The aerospace and defence industry’s complex yet fragmented supply chain consists of over 1,000 small- and medium-sized suppliers serving an extremely limited number of major OEMs, which causes difficulties and can result in various cost overruns for manufacturers.

Supply shortages stemming from the pandemic and compounded by the Russia-Ukraine war have upended the global marketplace, impeded supply chains and increased time costs as manufacturers wait for delayed parts to arrive. This has made it more difficult for companies to keep up with demand and resulted in a struggle to meet production needs.

Emerging technologies expected to grow through mergers and acquisitions

The article points out that the aerospace and defence industry experienced significant merger and acquisition (M&A) activity in 2021 with overall deal volume increasing more than 26% over 2020. 2022 M&A activity has cantered among smaller defence companies with megamergers unlikely as government approval for a merger of two already highly concentrated OEMs is improbable.

Additionally, increases in defence spending and fewer available large military contracts have increased M&A activity. This could result in some subsegments not having enough contracts for the same product lines and potentially lead operators to leave certain fields or acquire companies to diversify and break into the civil sector or other defence segments.

The article adds that although industry analysts expect continued consolidation among supplier and defence contractors, smaller operators may enter the market to fill niche positions in the supply chain. As a result, experts project the number of companies engaged in aircraft, engine and parts manufacturing to increase at an annualized rate of 3.3% through 2027.

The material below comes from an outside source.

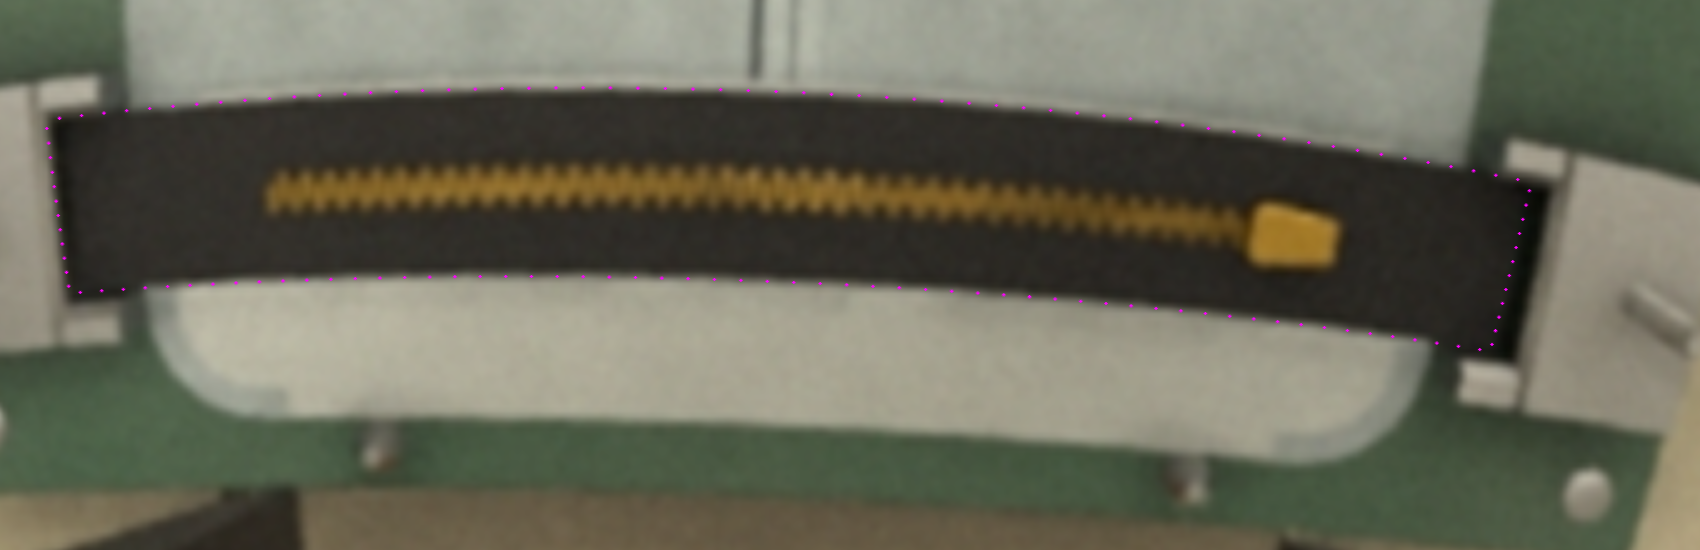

Airports came to a standstill during Covid
Photo By: Canva

Valuation considerations

Forecasts indicate the aircraft, engine and parts manufacturing industry revenue in the U.S. will increase at an annualized rate of 2.5% to over $238.8 billion through 2027 because of the increase in military hardware exports and an anticipated short-term increase in the defence budget.

The article points out that additionally, industry experts anticipate defence sector growth as the production of aircrafts, such as the F-35, begin to ramp up. However, even with the increased demand for commercial aircraft and the defence market picking up, profit for the industry will most likely remain constrained because of volatile purchase costs. Rising inflation, interest rates, and environmental and government regulations for fuel efficiency have the potential to negatively affect the industry over the next several years.

In the short term, Gordon Brothers recommends monitoring costs as any deterioration in margin would have a negative effect on appraisal values. In the long-term, our firm recommends monitoring inventory levels, specifically slower moving inventory, as an accumulation can occur over time rendering the inventory undesirable or obsolete.